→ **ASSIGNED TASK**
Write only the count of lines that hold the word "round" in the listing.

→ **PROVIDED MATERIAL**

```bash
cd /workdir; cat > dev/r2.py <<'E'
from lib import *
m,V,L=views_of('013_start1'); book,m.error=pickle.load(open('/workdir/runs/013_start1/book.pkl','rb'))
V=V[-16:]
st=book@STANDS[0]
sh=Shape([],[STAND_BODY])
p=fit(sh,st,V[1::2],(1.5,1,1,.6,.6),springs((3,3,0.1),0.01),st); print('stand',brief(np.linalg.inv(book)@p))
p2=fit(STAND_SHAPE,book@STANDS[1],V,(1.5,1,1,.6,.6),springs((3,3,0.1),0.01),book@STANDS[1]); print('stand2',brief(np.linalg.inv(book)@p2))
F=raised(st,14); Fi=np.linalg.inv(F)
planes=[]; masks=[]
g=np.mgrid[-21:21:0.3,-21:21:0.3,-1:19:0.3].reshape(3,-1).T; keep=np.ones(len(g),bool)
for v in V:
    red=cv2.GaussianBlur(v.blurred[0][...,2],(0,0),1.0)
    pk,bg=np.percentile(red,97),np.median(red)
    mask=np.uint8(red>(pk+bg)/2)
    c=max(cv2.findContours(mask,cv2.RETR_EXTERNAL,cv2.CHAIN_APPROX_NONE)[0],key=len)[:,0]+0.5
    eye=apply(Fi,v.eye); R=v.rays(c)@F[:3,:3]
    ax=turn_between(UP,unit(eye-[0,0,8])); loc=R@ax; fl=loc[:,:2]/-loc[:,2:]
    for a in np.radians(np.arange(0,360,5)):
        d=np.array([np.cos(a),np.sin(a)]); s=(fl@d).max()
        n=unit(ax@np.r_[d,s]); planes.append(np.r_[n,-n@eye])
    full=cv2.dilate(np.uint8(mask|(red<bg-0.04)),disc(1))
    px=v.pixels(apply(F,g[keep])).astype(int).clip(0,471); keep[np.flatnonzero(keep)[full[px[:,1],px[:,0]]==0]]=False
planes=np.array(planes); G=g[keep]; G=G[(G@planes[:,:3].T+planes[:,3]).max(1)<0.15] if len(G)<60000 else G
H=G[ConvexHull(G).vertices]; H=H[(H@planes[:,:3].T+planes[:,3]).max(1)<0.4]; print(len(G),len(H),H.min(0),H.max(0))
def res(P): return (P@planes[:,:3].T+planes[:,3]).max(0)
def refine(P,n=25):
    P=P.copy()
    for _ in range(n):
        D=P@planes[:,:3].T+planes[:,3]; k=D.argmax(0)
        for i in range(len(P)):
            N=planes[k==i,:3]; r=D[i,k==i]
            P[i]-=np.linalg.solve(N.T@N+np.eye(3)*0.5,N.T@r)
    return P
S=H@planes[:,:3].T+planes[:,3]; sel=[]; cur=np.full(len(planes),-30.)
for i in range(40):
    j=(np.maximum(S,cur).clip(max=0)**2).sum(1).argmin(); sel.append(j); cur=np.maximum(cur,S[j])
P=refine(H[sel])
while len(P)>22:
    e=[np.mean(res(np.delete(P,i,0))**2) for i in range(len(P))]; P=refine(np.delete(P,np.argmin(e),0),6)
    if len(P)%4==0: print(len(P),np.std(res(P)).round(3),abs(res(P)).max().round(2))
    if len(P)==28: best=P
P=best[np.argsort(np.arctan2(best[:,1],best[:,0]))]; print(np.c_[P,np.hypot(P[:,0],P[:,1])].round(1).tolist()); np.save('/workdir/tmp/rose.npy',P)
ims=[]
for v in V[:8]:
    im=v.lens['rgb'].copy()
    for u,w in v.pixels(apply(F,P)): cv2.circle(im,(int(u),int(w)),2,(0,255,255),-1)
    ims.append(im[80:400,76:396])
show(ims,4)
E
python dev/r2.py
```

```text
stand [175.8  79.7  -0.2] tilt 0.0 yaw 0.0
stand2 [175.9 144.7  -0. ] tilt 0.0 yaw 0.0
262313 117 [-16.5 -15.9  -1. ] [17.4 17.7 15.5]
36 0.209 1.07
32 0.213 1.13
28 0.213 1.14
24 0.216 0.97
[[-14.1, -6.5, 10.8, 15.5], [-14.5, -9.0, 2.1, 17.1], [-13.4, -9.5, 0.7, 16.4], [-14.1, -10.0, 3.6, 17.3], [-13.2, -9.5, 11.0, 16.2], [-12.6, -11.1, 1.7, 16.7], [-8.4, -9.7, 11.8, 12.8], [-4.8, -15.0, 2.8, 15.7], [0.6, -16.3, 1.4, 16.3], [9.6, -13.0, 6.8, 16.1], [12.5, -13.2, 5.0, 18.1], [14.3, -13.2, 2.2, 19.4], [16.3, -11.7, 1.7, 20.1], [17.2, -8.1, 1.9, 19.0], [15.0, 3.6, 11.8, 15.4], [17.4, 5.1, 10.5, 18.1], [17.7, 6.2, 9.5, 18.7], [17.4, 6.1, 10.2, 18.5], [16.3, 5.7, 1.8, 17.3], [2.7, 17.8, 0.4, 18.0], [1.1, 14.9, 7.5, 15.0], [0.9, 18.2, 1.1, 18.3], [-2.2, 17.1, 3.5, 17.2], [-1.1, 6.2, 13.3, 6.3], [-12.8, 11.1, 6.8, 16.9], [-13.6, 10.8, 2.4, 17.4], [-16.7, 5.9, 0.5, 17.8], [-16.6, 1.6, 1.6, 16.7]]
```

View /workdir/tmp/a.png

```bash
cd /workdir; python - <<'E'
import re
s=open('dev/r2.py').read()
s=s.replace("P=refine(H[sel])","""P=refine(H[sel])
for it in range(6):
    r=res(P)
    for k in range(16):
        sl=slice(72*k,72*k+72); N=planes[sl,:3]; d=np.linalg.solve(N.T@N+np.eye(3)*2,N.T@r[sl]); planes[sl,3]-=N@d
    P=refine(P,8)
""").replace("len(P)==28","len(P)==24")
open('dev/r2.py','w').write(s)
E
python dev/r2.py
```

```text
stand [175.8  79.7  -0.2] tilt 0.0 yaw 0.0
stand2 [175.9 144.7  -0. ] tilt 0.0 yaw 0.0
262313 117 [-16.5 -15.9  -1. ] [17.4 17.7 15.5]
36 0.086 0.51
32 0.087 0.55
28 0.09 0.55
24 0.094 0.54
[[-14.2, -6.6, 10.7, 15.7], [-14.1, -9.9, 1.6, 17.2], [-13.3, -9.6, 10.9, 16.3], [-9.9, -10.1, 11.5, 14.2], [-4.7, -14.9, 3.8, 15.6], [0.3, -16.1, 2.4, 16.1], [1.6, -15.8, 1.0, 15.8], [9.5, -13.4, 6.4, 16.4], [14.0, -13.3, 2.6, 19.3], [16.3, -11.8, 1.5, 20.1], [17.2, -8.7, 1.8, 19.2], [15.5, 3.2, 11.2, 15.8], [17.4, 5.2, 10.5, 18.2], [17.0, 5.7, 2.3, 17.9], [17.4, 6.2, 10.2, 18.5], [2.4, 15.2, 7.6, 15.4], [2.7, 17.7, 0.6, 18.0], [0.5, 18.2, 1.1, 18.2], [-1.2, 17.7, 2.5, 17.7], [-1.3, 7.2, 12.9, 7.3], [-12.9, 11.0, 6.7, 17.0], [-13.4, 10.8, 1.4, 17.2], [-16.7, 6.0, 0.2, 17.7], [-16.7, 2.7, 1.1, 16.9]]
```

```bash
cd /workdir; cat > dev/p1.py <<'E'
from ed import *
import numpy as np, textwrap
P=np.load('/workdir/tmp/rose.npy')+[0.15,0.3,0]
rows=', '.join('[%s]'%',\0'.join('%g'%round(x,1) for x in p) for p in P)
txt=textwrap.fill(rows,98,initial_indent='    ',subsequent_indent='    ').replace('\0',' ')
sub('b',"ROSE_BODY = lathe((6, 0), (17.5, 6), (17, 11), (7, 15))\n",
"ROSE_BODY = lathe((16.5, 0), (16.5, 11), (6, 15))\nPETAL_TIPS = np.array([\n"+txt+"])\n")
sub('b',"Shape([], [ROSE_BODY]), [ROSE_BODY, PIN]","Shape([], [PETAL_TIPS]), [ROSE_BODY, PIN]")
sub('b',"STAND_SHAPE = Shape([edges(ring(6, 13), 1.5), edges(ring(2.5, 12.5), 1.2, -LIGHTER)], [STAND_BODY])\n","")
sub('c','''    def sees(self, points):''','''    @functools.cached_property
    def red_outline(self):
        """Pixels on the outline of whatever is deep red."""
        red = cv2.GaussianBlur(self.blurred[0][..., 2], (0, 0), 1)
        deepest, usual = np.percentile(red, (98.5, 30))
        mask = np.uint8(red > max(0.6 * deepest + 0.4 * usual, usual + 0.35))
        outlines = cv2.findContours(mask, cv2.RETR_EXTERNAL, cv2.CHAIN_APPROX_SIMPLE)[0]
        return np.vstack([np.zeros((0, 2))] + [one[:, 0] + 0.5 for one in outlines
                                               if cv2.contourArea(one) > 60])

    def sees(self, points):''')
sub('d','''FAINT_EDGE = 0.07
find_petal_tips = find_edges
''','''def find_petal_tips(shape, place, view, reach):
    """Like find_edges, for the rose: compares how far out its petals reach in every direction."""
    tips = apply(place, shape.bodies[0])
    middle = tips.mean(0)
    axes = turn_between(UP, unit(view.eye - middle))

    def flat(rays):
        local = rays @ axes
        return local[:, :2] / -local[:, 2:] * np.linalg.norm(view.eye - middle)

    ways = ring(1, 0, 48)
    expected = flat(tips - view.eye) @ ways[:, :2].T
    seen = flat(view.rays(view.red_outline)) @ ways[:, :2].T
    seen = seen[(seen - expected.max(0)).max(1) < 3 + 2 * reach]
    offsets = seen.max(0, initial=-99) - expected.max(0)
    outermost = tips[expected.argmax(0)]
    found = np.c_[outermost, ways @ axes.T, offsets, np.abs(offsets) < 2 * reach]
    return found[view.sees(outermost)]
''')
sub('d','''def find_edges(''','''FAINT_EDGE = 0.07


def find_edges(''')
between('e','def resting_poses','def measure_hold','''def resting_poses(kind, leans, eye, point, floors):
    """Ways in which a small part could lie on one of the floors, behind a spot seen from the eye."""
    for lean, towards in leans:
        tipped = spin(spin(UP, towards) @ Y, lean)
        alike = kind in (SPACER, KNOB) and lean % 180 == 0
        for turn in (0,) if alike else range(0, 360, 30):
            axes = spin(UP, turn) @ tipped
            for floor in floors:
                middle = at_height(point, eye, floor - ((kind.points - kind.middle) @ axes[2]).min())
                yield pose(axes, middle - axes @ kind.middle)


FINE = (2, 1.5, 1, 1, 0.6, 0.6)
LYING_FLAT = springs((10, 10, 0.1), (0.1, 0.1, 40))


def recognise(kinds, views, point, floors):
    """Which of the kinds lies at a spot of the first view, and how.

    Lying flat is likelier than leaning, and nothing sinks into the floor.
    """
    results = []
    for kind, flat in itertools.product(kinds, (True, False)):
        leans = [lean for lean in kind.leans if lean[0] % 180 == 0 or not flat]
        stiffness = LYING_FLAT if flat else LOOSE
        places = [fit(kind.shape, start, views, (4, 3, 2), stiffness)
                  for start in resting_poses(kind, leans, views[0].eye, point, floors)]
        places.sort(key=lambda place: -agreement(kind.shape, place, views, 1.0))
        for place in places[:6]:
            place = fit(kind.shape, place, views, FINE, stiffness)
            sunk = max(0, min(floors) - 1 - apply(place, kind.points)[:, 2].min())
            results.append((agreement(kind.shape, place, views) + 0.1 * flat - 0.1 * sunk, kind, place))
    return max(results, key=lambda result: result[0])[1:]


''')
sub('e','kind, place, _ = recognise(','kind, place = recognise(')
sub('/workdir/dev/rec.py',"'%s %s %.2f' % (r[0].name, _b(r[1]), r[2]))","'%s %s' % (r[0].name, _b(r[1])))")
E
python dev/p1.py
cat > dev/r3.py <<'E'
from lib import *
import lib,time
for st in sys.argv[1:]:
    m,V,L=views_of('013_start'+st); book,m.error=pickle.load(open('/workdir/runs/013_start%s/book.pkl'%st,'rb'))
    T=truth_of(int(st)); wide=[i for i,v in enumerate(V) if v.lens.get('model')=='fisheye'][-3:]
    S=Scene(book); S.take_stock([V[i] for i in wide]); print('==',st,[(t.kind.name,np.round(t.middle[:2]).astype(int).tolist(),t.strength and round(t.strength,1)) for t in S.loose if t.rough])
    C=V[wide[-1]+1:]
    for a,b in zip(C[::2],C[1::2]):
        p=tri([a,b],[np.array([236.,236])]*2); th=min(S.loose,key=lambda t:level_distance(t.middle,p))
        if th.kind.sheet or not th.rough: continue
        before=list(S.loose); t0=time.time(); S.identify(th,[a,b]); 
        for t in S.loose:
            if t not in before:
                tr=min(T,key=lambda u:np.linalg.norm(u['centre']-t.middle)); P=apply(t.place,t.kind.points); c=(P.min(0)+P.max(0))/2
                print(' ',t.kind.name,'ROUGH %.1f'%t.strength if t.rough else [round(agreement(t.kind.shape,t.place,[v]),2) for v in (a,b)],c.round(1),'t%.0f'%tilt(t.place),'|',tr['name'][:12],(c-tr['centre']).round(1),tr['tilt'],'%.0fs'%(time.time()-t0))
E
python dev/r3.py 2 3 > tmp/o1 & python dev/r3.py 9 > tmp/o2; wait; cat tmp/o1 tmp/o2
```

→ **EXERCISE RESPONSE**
5